Abstract

Chapter Five assesses resettled villagers' transformation and adaptation in urban society after they lose their rural housing and land in the state sponsored urbanization. It probes how the process and outcome of rural villagers' socioeconomic changes and their assimilation to urban life following the government-engineered resettlement have been determined by the resource redistribution and the property rights system legislated by the state. In response to these resource distribution and property rights mechanisms, formal and informal property rights institutions coexist and serve their respective interest groups during and after the resettlement. The chapter illuminates that relocation and resettlement require the reconstruction of social networks and social-cultural identity among resettled rural villagers, and that local authorities encounter tremendous challenges in mitigating assimilation risks and facilitating resettlement community governance.

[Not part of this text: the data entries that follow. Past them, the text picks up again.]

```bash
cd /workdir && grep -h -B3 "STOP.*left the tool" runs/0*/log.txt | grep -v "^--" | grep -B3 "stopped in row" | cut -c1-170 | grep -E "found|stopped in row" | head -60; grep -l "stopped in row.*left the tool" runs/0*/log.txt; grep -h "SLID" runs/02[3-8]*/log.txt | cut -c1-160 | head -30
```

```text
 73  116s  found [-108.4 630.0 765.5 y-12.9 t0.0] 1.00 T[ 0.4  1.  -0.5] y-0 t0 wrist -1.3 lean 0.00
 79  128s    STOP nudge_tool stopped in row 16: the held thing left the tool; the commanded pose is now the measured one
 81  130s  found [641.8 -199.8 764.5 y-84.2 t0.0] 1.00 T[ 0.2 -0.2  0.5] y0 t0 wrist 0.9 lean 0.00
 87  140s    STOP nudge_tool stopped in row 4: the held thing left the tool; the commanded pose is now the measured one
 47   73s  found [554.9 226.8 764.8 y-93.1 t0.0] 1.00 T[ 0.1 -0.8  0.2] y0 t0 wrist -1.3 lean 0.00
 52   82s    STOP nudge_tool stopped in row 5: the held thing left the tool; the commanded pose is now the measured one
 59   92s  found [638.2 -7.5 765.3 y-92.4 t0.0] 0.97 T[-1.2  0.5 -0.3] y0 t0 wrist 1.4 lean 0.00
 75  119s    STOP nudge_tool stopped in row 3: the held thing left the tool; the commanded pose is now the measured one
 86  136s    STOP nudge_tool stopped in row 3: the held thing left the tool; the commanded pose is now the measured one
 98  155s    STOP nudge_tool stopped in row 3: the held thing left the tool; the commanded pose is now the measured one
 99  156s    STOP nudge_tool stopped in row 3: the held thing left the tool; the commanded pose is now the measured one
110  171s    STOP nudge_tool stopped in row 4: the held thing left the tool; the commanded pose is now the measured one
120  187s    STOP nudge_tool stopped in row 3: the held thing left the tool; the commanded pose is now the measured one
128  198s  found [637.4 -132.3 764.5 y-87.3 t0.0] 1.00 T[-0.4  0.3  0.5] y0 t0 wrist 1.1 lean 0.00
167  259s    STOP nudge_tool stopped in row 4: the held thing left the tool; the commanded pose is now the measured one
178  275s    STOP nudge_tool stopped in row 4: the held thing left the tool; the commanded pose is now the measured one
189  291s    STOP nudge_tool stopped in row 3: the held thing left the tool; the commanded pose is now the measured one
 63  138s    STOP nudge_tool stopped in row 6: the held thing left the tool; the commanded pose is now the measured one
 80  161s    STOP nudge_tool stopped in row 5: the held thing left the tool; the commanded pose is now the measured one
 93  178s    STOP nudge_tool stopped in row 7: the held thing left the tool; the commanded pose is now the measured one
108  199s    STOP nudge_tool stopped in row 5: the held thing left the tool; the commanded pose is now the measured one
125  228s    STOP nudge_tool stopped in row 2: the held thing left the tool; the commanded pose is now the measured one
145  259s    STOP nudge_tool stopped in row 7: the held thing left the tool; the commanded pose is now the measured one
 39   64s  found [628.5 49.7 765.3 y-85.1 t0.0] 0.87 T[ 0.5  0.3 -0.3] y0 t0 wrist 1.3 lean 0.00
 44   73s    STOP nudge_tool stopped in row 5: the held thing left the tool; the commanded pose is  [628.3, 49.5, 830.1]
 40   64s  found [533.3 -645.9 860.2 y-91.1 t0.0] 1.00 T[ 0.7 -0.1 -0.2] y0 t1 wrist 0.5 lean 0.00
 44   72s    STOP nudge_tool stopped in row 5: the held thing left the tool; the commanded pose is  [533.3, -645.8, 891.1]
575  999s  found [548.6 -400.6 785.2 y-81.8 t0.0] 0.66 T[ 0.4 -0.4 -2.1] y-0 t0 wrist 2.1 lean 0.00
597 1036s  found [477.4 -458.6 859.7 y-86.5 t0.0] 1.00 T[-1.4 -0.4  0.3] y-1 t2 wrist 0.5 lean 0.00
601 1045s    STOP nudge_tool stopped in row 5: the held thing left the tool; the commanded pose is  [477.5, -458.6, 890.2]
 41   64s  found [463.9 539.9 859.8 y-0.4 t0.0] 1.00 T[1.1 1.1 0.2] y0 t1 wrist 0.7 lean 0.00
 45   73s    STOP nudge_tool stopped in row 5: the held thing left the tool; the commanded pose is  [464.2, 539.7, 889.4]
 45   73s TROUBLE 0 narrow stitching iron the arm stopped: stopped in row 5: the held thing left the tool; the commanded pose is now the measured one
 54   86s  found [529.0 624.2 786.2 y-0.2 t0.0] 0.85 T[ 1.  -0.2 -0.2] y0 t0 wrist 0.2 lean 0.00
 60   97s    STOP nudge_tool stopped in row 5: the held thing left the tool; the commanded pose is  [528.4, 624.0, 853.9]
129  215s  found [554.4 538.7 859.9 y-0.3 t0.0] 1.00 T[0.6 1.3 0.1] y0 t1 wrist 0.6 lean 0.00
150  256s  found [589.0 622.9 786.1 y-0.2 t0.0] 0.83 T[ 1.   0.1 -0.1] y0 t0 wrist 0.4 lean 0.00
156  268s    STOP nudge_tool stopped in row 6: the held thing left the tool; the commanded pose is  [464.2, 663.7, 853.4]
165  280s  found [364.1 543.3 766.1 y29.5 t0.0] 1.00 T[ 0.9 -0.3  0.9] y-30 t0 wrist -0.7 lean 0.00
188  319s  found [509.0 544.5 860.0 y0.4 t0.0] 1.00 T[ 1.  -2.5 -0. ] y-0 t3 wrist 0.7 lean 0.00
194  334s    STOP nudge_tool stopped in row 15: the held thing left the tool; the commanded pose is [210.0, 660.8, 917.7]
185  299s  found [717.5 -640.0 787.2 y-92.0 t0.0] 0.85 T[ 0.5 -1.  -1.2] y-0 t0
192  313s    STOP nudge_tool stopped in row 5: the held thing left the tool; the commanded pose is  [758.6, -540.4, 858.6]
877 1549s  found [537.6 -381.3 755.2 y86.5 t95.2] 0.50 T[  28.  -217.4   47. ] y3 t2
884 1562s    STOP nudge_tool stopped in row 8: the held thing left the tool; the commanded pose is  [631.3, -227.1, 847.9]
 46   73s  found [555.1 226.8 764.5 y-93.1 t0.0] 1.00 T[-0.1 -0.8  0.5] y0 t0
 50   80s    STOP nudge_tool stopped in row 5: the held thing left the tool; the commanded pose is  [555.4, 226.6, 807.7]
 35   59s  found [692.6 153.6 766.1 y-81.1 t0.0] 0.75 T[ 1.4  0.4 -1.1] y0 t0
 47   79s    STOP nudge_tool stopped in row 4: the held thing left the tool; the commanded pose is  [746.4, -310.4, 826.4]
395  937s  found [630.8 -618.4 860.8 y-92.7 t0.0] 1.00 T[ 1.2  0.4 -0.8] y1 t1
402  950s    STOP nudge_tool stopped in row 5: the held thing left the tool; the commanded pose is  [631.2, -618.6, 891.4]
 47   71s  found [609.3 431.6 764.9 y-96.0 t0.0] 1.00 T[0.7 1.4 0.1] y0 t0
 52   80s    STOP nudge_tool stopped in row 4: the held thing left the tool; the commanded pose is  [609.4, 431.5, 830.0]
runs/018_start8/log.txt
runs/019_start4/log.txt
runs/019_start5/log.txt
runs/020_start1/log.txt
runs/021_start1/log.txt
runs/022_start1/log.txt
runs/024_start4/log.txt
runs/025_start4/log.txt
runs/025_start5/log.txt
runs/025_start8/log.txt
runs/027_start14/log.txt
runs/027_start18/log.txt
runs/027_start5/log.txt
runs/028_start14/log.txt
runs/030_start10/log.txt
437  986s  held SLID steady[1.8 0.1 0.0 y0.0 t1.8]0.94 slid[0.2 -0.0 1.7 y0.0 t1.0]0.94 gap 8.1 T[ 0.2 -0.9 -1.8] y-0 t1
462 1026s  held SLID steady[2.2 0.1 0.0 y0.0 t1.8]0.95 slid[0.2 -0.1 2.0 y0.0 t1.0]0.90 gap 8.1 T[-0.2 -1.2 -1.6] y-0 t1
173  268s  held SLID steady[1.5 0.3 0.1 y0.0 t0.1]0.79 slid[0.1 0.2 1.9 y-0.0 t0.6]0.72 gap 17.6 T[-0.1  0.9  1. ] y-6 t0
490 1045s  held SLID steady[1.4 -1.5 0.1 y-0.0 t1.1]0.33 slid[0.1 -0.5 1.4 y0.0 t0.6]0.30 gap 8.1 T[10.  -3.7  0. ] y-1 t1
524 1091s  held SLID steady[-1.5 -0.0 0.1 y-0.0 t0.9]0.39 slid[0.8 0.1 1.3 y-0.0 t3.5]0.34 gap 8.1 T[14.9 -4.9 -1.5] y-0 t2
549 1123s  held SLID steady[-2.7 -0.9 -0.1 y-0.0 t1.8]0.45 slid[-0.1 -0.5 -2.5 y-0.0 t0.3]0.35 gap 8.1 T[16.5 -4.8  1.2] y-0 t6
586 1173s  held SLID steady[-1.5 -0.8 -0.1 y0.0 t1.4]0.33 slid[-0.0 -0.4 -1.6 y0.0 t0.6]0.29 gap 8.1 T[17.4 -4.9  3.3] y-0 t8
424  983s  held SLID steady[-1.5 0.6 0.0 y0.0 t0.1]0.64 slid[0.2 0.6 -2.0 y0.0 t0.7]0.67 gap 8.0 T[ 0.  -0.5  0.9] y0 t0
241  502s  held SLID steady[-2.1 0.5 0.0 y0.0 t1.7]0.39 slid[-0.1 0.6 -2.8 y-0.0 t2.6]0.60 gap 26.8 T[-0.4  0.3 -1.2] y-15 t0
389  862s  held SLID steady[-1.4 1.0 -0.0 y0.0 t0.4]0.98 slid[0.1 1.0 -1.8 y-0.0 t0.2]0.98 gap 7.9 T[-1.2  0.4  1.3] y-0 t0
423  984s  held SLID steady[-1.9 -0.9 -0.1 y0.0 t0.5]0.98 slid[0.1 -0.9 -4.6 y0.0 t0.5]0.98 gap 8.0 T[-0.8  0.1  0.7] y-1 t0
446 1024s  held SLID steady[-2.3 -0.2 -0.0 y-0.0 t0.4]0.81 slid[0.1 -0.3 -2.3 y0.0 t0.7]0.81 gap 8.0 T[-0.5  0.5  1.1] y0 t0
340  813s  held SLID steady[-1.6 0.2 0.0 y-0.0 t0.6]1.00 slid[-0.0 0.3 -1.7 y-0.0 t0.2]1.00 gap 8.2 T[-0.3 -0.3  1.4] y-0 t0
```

By presenting empirical evidence from the state-sponsored resettlement, this chapter reveals main predicaments in social welfare and public service provisions and argues that social stratification has been reinforced during the adaptation of resettled rural villagers in urban society. A recent resettlement initiative of ‘two separations and two exchanges' in Jiaxing City, as a formal resettlement policy experimentation, is discussed and assessed. The phenomenon of small (or limited) property rights housing, as a spontaneous and informal contest for rural property rights, is critically scrutinized. The tradition, community governance, and rural collective economy of Hangzhou's government designated resettlement communities are depicted in detail to offer insights into policy innovations and alternatives.